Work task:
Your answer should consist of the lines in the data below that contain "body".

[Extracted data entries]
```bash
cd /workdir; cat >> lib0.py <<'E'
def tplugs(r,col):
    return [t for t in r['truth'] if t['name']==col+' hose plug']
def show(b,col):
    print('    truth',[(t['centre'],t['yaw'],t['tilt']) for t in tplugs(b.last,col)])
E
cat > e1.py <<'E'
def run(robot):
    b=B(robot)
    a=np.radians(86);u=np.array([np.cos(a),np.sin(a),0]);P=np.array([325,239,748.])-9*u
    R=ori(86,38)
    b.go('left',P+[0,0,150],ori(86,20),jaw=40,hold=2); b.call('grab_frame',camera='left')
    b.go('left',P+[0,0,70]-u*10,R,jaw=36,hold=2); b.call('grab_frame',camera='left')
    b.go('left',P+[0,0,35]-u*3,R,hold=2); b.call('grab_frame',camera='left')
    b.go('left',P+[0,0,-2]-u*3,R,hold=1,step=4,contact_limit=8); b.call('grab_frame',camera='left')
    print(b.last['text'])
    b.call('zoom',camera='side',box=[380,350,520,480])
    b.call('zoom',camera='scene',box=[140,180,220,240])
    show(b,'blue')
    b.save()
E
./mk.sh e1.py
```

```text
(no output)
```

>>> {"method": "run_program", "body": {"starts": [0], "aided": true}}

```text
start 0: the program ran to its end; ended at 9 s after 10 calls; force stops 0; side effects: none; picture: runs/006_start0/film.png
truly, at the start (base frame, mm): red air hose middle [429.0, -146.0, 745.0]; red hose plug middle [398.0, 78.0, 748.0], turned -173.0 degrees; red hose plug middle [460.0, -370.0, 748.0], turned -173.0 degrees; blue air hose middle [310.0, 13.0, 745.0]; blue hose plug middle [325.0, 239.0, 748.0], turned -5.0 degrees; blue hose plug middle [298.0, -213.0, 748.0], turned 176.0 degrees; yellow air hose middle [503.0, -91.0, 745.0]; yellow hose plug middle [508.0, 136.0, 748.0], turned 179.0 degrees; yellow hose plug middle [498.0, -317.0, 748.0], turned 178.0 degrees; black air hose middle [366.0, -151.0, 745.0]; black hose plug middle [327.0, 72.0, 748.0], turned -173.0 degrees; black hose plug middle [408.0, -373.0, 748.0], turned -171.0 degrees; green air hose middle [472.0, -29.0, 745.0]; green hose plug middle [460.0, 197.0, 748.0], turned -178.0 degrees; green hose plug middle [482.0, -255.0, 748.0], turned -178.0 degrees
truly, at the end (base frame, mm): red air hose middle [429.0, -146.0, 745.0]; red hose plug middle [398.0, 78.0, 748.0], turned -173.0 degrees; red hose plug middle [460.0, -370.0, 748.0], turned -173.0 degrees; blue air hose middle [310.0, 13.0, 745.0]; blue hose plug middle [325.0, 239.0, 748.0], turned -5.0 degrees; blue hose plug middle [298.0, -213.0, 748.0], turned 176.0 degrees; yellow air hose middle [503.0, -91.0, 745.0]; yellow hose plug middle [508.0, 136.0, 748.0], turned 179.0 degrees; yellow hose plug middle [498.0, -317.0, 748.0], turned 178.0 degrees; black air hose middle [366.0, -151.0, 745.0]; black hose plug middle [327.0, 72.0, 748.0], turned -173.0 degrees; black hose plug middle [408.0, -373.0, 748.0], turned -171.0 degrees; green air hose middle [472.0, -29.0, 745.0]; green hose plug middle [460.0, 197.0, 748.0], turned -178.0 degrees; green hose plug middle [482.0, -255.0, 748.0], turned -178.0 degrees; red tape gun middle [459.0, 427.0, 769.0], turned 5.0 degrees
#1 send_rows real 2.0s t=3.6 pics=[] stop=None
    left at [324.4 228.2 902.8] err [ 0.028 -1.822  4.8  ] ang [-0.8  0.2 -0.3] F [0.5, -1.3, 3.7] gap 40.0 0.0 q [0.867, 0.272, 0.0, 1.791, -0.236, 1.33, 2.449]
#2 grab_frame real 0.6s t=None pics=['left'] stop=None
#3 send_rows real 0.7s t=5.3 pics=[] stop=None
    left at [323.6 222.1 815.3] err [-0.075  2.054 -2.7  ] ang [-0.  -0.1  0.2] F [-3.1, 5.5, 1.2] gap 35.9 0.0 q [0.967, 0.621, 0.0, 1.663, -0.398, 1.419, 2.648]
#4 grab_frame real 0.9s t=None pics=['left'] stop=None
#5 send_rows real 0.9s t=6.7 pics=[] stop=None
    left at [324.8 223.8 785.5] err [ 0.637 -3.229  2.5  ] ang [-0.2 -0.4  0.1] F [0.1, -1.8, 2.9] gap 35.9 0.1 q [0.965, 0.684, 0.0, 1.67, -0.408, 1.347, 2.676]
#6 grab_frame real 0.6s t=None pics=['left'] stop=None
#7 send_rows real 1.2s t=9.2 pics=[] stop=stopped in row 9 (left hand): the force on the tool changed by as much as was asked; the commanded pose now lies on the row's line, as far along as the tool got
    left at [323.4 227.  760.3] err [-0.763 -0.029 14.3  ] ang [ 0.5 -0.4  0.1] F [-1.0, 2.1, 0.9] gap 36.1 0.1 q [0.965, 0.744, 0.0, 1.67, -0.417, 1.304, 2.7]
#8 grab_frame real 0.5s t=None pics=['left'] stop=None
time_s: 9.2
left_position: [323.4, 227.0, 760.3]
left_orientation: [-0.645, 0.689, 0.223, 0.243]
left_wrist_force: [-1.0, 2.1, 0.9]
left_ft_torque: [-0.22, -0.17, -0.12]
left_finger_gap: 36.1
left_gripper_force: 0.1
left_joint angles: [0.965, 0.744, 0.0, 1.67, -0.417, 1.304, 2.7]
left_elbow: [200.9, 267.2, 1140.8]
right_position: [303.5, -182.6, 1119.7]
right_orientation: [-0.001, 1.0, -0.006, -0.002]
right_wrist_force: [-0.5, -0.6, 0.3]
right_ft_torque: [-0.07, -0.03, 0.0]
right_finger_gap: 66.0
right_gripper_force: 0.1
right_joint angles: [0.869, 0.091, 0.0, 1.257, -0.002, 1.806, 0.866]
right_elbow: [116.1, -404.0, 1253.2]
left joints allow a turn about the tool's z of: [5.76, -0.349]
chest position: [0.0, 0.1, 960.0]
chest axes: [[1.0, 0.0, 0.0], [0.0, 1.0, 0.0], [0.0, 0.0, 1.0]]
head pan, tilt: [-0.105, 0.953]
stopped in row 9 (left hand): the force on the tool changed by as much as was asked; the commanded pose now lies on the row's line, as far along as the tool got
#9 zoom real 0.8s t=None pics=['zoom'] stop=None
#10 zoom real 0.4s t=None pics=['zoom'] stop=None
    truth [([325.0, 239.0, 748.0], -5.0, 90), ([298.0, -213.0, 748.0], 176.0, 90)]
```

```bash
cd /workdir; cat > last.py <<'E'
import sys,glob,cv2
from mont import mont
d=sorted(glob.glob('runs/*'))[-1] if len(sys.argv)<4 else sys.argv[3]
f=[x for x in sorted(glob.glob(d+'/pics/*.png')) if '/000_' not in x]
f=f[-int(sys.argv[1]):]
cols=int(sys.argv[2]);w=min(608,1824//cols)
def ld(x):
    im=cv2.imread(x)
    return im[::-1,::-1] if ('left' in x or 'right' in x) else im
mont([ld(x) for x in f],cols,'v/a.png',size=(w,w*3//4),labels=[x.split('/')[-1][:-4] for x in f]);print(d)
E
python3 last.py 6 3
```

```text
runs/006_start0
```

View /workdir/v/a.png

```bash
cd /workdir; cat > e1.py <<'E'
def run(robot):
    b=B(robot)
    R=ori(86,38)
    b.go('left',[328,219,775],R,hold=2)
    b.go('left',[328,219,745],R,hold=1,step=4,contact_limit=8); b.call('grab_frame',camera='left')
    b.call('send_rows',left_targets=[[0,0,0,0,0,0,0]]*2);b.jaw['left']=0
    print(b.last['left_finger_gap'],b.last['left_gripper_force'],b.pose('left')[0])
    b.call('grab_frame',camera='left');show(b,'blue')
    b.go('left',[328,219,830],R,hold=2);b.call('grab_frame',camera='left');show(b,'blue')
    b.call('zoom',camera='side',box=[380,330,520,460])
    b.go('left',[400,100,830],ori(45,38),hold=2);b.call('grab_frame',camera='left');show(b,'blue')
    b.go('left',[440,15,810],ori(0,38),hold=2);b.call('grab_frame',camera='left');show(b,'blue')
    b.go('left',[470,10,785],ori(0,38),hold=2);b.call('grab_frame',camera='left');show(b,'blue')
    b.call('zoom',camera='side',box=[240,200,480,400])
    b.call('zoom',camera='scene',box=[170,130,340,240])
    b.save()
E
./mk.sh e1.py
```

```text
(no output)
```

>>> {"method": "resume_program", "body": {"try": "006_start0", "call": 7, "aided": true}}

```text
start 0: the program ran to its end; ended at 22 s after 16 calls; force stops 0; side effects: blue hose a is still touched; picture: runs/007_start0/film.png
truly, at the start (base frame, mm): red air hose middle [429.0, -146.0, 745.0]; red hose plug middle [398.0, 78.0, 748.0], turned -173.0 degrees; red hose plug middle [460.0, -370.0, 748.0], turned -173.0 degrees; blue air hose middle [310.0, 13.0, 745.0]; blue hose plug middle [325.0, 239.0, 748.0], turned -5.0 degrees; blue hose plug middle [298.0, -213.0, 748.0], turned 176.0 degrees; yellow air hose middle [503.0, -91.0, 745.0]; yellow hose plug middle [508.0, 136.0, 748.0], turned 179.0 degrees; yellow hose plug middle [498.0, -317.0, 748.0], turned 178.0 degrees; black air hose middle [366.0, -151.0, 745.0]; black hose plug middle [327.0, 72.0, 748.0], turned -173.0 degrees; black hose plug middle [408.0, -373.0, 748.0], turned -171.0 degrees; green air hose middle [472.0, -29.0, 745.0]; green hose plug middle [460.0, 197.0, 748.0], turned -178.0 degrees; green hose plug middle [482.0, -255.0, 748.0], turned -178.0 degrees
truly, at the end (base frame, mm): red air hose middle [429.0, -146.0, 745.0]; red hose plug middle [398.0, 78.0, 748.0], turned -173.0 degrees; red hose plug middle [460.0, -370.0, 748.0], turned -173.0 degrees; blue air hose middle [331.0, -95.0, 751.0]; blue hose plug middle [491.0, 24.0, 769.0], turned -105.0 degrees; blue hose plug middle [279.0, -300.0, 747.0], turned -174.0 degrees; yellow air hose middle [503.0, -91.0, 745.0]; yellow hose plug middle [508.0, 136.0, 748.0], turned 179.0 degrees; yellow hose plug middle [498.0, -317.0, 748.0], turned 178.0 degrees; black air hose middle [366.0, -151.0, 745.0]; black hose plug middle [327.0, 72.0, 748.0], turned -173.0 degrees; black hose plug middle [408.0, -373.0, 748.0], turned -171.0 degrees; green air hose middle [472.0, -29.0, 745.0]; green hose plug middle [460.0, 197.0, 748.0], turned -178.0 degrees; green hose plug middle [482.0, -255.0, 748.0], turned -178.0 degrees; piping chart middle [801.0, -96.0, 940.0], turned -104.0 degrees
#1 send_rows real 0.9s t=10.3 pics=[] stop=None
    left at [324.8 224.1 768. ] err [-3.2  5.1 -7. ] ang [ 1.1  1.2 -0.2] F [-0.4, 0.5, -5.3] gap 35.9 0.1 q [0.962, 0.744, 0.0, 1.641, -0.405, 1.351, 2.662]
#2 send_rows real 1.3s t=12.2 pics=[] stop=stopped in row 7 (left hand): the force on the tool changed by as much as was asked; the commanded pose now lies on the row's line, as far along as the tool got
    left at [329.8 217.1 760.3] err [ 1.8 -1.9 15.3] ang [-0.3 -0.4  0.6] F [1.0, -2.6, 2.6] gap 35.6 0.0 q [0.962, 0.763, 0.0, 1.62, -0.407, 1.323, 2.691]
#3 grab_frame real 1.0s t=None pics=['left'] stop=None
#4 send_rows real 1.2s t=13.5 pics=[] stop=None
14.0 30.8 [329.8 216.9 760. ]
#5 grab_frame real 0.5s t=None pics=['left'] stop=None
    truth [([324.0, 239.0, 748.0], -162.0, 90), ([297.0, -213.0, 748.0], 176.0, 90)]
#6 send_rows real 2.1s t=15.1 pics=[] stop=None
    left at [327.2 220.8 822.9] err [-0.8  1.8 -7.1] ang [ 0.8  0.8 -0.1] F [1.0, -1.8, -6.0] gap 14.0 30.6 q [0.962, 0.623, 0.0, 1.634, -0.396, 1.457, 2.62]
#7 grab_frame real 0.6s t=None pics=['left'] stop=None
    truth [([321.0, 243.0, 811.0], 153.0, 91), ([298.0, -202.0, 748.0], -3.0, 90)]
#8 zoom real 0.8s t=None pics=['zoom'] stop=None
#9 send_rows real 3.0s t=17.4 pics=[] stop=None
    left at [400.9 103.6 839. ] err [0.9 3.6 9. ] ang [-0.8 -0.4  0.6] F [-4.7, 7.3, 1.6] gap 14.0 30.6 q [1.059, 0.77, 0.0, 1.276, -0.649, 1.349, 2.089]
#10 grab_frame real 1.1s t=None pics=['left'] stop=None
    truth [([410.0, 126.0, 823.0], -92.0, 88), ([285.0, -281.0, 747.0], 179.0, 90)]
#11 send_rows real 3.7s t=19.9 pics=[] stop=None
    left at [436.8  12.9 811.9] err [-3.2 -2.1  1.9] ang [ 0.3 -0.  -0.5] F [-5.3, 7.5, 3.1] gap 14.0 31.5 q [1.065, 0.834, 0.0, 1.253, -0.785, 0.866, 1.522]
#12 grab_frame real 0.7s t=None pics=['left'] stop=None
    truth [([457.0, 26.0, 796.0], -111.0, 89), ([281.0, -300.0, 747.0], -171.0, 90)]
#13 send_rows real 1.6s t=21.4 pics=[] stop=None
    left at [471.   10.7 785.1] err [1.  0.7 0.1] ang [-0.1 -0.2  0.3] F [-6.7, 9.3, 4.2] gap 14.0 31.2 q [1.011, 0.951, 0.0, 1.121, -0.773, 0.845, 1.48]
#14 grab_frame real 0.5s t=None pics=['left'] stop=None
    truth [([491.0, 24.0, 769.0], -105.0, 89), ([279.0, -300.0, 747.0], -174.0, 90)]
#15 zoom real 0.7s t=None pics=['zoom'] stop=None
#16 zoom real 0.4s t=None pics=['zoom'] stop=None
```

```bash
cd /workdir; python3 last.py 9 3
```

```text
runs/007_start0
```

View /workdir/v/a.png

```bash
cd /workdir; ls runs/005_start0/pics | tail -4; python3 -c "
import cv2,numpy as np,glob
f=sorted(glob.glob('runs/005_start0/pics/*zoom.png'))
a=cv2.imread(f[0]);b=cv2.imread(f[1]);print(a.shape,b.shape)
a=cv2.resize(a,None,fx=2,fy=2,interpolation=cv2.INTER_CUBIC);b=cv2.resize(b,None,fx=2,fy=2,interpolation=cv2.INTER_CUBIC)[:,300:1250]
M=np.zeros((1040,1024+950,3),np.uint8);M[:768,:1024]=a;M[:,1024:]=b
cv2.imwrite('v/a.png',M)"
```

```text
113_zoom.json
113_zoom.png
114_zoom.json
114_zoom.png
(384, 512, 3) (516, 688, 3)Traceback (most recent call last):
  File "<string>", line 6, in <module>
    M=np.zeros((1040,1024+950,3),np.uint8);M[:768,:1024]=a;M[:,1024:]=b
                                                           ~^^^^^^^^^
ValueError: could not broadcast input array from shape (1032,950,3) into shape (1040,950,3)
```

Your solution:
>>> {"method": "run_program", "body": {"starts": [0], "aided": true}}
>>> {"method": "resume_program", "body": {"try": "006_start0", "call": 7, "aided": true}}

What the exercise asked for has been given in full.